A man who was once a kid from East Orange, New Jersey, would later become part of Naughty by Nature, a group that amassed more than four million records sold, multiple platinum albums, Grammy recognition, and a career that would stretch far beyond music. But numbers do not quite capture what it means to stay present in a genre that has already lived several lives in just over 50 years.

I realized that almost immediately when I sat down with him. I will explain.

As a young girl during the peak O.P.P. and Hip Hop Hooray era, Treach was a gritty kind of sex symbol. For many Black girls in the 90s, he represented that moment where the bad boy stopped feeling like a warning and started looking like something else entirely. Neck strong, heavy chain, wielding a machete in music videos, it all felt real. And now, at 55, he is still the heartthrob all the young girls dreamed about, without the big chainsand the machete.
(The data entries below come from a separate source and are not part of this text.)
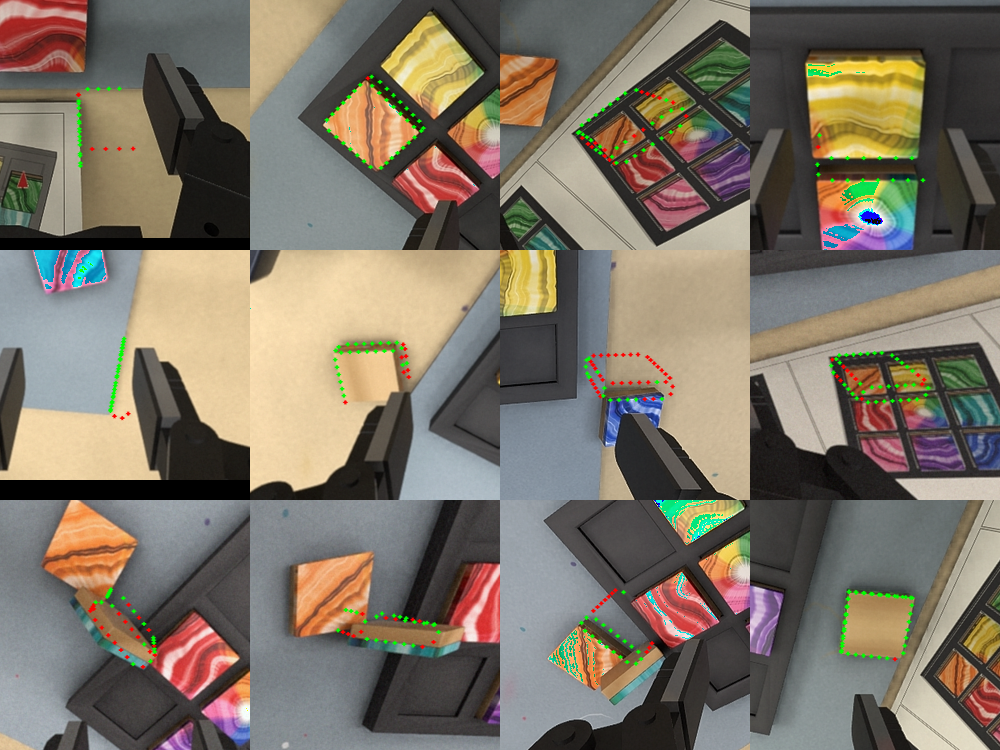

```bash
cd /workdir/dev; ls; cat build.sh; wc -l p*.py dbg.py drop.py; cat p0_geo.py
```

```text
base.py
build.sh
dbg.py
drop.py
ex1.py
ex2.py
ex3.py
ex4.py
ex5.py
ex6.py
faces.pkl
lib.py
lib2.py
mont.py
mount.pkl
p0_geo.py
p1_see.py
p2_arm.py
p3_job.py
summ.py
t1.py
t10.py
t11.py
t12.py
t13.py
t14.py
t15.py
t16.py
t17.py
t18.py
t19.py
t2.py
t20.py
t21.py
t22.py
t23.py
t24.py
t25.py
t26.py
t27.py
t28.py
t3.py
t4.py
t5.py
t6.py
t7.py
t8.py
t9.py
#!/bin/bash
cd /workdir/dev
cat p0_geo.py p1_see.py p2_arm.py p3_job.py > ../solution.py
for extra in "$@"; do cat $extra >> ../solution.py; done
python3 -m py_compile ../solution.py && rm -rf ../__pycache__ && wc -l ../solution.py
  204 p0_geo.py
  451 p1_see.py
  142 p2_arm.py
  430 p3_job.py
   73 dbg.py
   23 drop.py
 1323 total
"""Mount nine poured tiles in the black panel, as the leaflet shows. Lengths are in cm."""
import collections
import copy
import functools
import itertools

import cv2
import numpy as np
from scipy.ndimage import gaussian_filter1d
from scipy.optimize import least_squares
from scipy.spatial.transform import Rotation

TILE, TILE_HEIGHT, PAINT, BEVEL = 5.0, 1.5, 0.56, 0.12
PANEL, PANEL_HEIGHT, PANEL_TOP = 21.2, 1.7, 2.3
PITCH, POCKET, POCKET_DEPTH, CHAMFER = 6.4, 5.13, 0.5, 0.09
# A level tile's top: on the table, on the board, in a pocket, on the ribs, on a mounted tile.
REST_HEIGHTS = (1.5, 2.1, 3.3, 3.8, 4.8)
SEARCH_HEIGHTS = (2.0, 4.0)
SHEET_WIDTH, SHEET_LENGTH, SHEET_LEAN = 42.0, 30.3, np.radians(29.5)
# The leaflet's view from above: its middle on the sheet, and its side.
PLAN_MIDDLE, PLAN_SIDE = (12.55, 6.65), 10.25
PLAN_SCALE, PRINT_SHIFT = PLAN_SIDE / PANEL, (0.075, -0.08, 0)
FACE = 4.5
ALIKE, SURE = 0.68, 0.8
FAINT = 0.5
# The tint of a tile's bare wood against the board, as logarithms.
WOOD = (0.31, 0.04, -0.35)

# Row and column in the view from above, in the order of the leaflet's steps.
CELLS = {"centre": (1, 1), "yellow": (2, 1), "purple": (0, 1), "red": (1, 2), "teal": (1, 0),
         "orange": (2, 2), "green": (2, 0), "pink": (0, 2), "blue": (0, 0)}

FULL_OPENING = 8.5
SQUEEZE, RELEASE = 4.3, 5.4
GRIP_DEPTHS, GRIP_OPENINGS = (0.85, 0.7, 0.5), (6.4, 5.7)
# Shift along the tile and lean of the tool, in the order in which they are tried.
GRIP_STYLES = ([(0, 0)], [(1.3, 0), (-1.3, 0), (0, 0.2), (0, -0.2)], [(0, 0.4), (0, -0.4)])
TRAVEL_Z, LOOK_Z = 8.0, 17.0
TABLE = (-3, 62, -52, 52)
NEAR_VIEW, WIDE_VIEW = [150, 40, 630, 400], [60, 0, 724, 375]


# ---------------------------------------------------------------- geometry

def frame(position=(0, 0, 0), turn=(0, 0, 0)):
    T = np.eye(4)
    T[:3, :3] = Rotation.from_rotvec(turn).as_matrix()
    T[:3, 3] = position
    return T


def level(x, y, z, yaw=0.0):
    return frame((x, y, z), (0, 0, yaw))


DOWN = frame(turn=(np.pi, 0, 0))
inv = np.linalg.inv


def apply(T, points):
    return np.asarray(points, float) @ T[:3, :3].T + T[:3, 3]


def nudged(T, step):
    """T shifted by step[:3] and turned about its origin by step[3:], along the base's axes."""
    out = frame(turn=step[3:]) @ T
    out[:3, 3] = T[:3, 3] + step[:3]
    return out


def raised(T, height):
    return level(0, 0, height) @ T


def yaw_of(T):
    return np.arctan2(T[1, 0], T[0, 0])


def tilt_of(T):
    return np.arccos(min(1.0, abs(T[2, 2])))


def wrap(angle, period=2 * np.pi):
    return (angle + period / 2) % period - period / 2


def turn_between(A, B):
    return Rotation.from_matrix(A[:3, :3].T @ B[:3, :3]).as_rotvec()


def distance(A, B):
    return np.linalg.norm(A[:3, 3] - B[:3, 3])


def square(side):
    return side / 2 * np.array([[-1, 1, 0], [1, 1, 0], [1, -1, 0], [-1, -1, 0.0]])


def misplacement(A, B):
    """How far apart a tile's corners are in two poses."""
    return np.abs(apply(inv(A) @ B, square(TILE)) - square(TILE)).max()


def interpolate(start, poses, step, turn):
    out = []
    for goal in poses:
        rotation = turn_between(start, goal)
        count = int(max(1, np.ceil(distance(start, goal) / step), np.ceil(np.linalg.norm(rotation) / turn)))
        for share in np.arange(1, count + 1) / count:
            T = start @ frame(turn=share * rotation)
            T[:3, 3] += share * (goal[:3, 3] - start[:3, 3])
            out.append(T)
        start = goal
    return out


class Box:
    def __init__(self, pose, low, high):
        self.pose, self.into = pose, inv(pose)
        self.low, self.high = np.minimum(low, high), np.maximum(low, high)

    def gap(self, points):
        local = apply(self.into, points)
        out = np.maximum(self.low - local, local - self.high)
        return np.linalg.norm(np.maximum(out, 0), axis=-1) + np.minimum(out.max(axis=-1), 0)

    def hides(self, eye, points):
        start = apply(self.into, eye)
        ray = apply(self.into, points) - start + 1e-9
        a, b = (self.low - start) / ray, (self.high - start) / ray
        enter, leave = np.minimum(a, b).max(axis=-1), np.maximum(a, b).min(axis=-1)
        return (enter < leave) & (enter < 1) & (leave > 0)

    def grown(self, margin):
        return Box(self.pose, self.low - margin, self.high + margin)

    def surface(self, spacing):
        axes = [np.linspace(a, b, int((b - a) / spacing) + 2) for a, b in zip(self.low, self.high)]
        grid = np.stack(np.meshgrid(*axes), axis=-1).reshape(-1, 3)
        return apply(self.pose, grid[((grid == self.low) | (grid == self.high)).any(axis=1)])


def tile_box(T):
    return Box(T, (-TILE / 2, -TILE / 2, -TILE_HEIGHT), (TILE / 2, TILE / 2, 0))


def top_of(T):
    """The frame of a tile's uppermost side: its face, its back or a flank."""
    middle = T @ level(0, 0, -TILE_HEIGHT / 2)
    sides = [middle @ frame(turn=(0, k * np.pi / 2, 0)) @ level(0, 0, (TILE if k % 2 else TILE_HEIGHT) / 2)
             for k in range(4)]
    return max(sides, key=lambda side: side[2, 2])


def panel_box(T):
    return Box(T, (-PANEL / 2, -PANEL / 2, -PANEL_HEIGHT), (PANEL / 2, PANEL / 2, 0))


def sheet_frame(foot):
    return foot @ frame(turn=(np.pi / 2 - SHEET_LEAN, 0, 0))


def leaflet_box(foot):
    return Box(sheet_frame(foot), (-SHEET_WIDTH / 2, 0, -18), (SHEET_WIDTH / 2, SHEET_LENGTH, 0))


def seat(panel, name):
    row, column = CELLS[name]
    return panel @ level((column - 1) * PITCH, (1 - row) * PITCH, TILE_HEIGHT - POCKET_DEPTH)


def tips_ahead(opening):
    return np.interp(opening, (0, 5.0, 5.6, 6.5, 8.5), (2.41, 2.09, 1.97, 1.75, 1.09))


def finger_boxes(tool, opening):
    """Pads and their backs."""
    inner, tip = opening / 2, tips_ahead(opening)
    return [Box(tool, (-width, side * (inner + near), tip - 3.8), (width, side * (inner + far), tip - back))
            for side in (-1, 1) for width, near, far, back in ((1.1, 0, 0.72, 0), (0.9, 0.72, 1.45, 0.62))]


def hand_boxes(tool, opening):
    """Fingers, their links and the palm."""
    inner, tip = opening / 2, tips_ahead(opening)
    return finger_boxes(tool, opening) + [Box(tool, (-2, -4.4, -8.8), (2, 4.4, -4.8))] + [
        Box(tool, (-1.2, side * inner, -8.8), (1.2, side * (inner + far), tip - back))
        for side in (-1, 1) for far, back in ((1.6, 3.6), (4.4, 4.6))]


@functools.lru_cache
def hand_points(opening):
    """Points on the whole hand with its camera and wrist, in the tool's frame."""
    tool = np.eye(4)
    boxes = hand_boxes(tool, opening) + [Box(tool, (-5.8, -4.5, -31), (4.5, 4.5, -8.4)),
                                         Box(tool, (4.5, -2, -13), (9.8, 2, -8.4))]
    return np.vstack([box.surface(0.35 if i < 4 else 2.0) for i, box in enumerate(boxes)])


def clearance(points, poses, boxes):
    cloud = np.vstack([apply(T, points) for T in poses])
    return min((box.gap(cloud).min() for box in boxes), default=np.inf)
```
But if you move past the bravado and the image, what you find is something more layered. More disciplined. And more intentional than most people expect.

Timing matters, too!

By the time Naughty by Nature emerged, hip hop was already finding its footing commercially. There were artists and groups breaking through, shaping what success could look like. The Beastie Boys had already proven crossover potential. Run-D.M.C. helped push the genre into mainstream visibility. N.W.A shifted the tone and urgency of what the music could say. But for groups, especially, success often built over time. Influence did not always translate into immediate, platinum-level visibility. Acts like A Tribe Called Quest and De La Soul were shaping the culture in real time, but their growth was steady, not instant.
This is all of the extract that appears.